If evidentialism were right (the idea that no one can properly hold a view unless they have sufficient evidence for the view ... or the view is evident on its face), we couldn't properly believe in an external world of physical objects ... or believe that other people exist and have minds. None of those things have evidence in their favor, or are evident. No one has ever once confirmed the existence of the external physical world, or the existence of minds other than their own. NOT ONCE. (I could be dreaming, in which case the world is a bunch of dreamt objects ... everyone could be automatons, in which case there are no other minds.)

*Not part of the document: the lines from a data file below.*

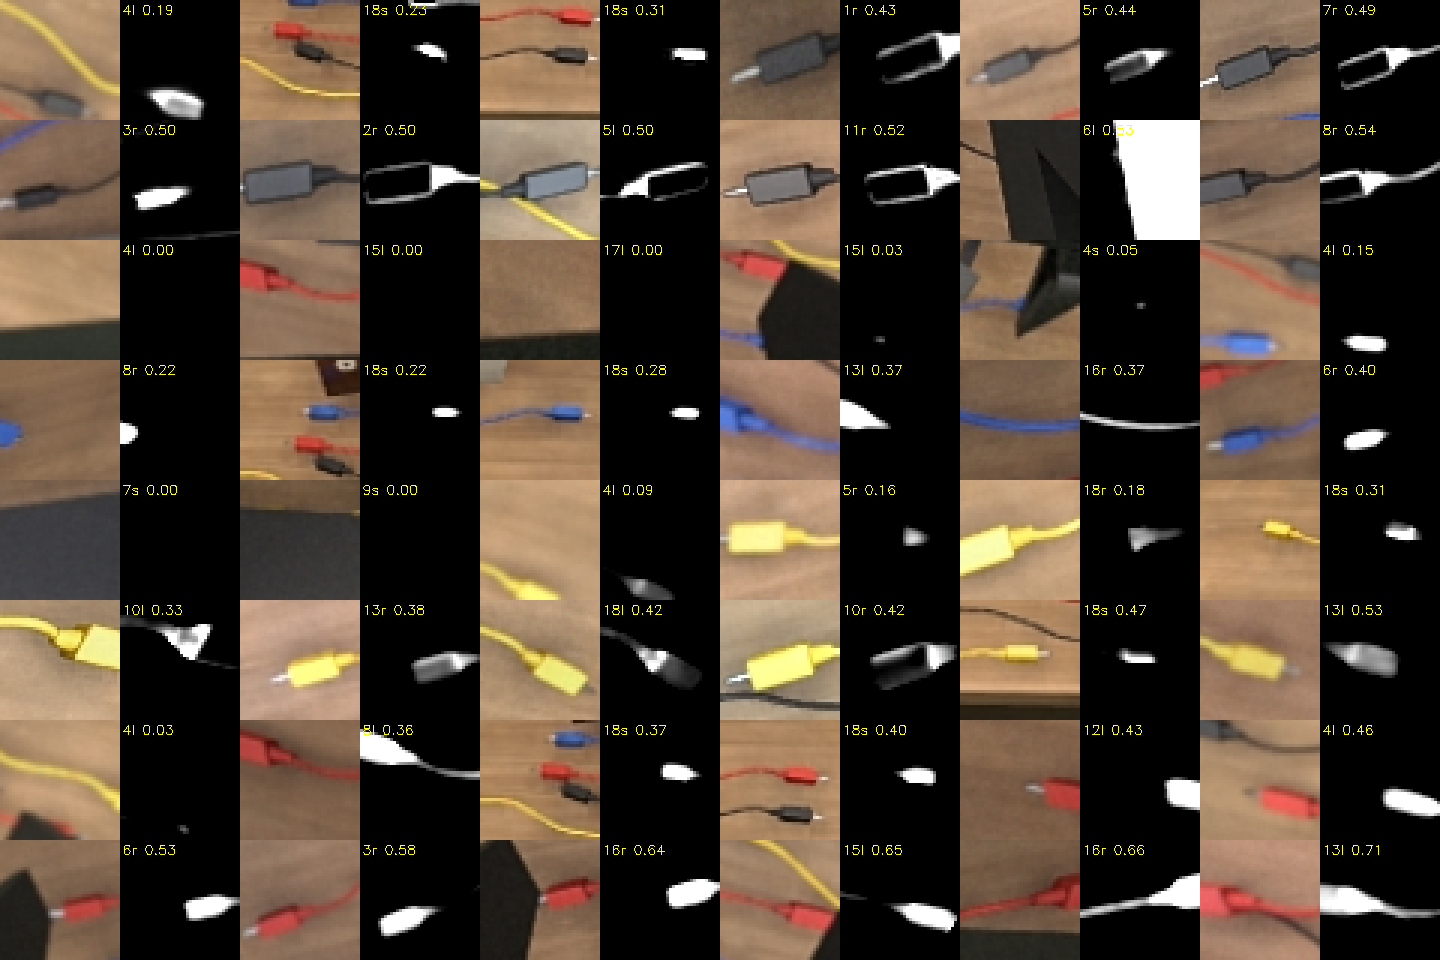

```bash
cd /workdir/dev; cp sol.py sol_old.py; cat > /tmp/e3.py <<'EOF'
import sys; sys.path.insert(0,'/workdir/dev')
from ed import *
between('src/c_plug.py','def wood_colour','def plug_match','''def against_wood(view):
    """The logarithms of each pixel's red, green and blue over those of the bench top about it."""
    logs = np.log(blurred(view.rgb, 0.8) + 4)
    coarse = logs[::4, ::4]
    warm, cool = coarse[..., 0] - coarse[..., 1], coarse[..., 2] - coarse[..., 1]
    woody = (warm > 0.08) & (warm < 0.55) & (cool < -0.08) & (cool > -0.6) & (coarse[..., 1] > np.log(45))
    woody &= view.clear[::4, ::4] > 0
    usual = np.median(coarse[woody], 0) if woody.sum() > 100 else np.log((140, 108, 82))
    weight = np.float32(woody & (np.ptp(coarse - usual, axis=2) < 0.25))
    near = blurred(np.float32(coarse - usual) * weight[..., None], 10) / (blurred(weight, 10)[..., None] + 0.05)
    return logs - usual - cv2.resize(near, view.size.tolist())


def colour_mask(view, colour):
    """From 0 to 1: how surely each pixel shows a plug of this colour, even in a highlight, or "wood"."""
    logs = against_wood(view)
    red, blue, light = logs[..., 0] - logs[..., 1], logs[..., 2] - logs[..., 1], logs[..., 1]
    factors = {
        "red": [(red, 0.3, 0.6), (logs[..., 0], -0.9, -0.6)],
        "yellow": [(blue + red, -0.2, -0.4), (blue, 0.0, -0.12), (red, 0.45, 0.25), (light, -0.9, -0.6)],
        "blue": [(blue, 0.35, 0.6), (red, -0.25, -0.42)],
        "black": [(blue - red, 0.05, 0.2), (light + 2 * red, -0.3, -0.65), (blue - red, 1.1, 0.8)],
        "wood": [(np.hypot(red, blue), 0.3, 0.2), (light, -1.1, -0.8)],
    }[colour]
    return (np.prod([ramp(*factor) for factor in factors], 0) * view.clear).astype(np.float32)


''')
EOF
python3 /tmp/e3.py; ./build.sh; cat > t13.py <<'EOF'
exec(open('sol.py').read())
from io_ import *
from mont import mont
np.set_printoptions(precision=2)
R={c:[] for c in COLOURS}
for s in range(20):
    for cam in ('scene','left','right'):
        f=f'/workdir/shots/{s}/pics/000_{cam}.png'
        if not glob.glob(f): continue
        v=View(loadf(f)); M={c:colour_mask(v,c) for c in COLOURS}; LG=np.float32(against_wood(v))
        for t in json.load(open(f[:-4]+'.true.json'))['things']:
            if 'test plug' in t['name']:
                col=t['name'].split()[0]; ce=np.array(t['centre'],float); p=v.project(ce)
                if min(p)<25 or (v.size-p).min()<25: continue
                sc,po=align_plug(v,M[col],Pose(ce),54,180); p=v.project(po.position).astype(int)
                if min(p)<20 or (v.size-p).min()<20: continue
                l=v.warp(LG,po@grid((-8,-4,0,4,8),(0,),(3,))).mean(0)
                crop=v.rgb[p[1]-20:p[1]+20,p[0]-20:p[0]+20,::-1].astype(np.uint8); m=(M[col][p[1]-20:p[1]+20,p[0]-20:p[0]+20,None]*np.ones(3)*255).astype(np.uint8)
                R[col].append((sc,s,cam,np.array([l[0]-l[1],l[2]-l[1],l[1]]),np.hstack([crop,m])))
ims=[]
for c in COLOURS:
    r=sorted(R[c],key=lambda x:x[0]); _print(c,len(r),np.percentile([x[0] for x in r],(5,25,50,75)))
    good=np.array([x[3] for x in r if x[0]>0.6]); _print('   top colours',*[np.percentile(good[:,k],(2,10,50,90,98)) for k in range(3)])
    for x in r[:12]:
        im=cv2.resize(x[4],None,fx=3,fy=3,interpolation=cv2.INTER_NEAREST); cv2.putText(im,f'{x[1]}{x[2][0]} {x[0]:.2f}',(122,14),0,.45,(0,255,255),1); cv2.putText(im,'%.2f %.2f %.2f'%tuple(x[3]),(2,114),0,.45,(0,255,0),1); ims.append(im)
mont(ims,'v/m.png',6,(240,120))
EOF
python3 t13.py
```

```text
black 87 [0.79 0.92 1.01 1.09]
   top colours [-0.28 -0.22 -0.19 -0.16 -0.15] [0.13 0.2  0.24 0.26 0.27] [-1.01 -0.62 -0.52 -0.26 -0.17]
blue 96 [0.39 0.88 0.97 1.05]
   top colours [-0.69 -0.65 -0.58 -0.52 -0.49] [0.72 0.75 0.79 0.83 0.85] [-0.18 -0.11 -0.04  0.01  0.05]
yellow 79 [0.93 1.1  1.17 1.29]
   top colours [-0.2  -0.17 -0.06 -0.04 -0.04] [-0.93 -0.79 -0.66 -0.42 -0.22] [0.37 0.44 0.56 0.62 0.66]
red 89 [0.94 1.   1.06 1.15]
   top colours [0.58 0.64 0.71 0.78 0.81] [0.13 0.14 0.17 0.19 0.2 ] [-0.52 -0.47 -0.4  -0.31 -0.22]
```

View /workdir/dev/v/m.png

So, clearly, evidentialism, the idea you need evidence for all beliefs, is just persuasive rhetoric.

You are entitled to whatever you believe naturally ... until someone shows you it's false by inconsistencies in your beliefs, or by conflict with facts publicly available for consideration (those "facts" won't be 'evolution is a fact' .. or 'science has shown we have no free will' ... etc.).

Evidentialism is probably the greatest problem keeping Left and Right political discourse in deadlock ... it's due to the arrogance of the Left (evidentialism) and brainlessness of the Right (fideism).